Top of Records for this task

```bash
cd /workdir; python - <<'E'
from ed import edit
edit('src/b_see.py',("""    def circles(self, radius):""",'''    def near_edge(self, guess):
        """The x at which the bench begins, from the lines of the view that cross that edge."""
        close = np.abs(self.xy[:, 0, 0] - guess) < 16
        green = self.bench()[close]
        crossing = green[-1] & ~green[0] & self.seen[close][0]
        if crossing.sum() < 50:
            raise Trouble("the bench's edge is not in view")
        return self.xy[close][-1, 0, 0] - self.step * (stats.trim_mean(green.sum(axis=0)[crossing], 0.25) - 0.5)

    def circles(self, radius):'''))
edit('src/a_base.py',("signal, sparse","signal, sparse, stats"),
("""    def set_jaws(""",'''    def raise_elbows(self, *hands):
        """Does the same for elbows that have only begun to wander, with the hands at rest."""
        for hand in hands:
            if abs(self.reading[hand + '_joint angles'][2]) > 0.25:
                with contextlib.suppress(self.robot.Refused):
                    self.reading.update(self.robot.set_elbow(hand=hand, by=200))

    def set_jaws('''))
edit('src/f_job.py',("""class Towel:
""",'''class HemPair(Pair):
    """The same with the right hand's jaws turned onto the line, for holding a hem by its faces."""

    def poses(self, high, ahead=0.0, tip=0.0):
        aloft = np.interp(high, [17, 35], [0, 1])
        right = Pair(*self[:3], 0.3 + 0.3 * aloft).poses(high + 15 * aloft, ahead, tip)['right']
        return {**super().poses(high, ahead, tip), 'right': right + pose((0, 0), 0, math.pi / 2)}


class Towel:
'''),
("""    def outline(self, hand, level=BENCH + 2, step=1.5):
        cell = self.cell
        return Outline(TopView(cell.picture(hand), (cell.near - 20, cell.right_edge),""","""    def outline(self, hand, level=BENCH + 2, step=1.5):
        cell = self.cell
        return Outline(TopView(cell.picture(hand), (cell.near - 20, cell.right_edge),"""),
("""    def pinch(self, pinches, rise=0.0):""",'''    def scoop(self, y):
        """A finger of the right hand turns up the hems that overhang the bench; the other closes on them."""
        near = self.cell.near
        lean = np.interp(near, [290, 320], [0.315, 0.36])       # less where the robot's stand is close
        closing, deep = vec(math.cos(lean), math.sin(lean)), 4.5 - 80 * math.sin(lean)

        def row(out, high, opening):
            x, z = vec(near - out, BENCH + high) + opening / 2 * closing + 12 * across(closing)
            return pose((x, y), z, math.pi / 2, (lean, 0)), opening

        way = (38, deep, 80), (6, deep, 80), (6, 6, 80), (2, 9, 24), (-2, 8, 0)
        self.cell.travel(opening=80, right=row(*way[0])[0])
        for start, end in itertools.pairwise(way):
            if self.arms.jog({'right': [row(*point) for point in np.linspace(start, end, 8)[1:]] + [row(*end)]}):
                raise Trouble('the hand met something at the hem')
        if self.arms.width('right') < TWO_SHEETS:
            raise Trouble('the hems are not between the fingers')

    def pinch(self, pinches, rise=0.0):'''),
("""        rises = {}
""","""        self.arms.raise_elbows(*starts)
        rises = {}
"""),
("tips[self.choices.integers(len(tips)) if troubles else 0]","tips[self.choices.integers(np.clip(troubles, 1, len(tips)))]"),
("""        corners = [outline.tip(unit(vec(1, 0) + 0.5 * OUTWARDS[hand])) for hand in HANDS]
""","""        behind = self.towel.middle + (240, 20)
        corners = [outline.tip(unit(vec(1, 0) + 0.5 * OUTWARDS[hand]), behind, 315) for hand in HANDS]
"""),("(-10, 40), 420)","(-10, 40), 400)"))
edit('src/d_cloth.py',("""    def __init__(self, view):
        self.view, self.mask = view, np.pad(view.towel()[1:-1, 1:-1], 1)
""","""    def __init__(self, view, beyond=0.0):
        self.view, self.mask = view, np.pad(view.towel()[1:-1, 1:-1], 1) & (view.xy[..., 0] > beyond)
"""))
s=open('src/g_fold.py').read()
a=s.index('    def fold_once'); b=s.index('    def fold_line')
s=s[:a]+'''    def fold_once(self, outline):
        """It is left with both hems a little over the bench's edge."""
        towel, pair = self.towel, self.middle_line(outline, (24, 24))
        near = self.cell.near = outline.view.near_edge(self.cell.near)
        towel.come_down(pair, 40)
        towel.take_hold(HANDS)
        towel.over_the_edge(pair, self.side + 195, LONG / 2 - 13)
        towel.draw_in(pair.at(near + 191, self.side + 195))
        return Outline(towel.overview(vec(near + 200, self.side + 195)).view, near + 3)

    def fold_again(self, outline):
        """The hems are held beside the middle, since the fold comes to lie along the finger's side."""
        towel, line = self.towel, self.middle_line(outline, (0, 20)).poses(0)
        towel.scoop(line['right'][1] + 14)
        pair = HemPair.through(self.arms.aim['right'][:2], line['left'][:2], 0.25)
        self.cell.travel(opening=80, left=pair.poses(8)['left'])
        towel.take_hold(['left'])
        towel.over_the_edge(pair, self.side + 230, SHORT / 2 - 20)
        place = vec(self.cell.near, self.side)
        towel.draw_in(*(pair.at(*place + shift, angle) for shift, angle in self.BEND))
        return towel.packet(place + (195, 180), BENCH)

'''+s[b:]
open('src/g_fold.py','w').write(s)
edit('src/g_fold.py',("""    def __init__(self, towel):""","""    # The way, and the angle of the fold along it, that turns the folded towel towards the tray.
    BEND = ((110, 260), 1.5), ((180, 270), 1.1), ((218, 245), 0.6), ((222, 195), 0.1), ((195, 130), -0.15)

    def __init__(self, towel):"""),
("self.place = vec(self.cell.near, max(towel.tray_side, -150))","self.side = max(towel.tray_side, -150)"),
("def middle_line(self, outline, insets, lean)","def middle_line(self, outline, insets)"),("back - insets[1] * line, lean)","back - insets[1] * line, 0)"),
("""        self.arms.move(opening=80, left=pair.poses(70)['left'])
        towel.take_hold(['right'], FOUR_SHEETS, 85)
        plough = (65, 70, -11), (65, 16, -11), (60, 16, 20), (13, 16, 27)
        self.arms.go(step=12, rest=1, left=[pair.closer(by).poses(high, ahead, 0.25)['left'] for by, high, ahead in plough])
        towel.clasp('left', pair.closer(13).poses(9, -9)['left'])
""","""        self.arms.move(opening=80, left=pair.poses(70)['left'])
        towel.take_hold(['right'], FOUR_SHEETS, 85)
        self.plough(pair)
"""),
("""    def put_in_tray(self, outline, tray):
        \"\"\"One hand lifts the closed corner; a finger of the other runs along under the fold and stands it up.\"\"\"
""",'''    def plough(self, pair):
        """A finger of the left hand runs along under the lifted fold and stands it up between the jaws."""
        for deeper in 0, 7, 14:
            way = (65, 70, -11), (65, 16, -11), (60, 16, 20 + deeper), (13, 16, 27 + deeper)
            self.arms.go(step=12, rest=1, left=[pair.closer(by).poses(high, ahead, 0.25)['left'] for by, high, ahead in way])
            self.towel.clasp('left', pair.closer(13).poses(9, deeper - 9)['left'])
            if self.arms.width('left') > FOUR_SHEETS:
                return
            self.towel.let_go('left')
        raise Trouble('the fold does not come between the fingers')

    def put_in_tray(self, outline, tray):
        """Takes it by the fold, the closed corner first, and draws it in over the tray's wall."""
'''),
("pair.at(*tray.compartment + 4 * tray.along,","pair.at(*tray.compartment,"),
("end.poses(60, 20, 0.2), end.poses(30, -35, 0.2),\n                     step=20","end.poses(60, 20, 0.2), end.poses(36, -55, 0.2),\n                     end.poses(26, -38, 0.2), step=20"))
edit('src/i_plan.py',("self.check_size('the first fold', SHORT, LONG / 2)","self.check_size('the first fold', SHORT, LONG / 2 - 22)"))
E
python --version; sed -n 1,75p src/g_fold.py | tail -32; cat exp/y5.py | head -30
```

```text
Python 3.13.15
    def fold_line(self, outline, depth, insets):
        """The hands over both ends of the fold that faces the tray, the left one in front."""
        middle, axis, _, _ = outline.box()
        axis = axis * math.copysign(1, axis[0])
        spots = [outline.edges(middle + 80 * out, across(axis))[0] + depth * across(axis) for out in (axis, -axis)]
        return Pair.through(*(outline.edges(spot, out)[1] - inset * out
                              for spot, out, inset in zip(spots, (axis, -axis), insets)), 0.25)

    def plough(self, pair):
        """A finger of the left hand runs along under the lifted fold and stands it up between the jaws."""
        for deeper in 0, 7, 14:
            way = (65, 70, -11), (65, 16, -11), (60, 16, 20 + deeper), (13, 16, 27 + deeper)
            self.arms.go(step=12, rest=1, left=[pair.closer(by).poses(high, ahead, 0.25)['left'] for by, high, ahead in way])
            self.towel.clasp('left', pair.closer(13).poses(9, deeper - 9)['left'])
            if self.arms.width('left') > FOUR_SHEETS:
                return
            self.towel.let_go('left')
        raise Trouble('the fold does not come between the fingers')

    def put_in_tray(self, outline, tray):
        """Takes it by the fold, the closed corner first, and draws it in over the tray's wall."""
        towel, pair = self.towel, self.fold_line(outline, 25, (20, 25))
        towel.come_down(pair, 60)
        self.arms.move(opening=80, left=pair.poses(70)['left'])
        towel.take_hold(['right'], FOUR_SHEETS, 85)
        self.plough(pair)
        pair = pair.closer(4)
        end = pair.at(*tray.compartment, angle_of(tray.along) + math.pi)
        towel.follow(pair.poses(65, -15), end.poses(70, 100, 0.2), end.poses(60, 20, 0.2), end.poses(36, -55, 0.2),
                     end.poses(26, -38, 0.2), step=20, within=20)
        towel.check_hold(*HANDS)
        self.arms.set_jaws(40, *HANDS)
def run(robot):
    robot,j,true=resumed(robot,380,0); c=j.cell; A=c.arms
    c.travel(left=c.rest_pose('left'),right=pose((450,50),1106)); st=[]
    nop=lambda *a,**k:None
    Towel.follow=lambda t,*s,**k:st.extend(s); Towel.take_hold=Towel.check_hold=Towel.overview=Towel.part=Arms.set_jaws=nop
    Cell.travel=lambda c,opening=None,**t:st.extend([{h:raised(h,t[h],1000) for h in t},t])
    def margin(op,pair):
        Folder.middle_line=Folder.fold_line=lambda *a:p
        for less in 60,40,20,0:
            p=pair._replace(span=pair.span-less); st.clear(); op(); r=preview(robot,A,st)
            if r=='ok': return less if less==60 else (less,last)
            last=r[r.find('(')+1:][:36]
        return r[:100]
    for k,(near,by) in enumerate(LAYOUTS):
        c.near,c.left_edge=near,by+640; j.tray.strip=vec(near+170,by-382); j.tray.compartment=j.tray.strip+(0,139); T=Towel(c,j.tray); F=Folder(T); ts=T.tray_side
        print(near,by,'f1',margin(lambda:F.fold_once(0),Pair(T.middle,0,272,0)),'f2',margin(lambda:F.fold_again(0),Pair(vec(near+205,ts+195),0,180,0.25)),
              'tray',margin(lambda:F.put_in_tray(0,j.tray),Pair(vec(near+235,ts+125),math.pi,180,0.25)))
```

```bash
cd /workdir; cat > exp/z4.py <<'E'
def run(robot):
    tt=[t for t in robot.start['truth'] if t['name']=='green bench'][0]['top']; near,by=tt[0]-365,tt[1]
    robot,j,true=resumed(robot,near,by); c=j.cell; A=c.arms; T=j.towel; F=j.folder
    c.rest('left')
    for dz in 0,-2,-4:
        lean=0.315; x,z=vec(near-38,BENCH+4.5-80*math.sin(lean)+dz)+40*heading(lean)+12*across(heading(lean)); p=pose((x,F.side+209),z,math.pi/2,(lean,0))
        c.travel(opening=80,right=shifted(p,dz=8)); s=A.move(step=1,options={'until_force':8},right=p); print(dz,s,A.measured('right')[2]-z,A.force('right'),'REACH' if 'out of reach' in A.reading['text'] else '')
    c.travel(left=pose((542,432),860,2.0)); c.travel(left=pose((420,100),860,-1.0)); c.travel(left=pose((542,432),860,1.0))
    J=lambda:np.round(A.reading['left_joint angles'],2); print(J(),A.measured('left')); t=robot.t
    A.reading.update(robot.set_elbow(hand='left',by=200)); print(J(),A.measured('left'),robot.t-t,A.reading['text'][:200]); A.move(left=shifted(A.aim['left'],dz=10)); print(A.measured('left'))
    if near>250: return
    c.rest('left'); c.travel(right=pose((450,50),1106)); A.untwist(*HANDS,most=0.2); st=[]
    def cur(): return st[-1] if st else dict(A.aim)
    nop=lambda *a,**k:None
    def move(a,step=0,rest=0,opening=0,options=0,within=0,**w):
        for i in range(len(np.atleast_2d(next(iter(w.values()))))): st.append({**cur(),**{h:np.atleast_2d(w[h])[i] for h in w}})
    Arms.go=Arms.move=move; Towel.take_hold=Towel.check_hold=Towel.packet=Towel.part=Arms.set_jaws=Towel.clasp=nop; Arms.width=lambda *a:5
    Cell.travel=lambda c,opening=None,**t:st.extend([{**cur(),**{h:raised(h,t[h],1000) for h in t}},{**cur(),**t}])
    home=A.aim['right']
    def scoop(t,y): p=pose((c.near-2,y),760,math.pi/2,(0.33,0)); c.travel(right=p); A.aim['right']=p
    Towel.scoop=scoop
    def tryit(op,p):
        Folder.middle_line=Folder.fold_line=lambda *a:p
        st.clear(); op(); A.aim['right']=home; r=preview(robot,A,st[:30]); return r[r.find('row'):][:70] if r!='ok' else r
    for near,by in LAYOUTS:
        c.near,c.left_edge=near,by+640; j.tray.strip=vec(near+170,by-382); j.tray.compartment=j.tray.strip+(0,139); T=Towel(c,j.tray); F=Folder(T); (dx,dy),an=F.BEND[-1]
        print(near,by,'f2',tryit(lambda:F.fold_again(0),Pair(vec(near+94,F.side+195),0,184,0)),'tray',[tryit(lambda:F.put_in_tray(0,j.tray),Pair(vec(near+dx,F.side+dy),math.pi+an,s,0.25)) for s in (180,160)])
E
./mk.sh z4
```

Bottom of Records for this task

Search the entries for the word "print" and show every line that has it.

        print(near,by,'f1',margin(lambda:F.fold_once(0),Pair(T.middle,0,272,0)),'f2',margin(lambda:F.fold_again(0),Pair(vec(near+205,ts+195),0,180,0.25)),
        c.travel(opening=80,right=shifted(p,dz=8)); s=A.move(step=1,options={'until_force':8},right=p); print(dz,s,A.measured('right')[2]-z,A.force('right'),'REACH' if 'out of reach' in A.reading['text'] else '')
    J=lambda:np.round(A.reading['left_joint angles'],2); print(J(),A.measured('left')); t=robot.t
    A.reading.update(robot.set_elbow(hand='left',by=200)); print(J(),A.measured('left'),robot.t-t,A.reading['text'][:200]); A.move(left=shifted(A.aim['left'],dz=10)); print(A.measured('left'))
        print(near,by,'f2',tryit(lambda:F.fold_again(0),Pair(vec(near+94,F.side+195),0,184,0)),'tray',[tryit(lambda:F.put_in_tray(0,j.tray),Pair(vec(near+dx,F.side+dy),math.pi+an,s,0.25)) for s in (180,160)])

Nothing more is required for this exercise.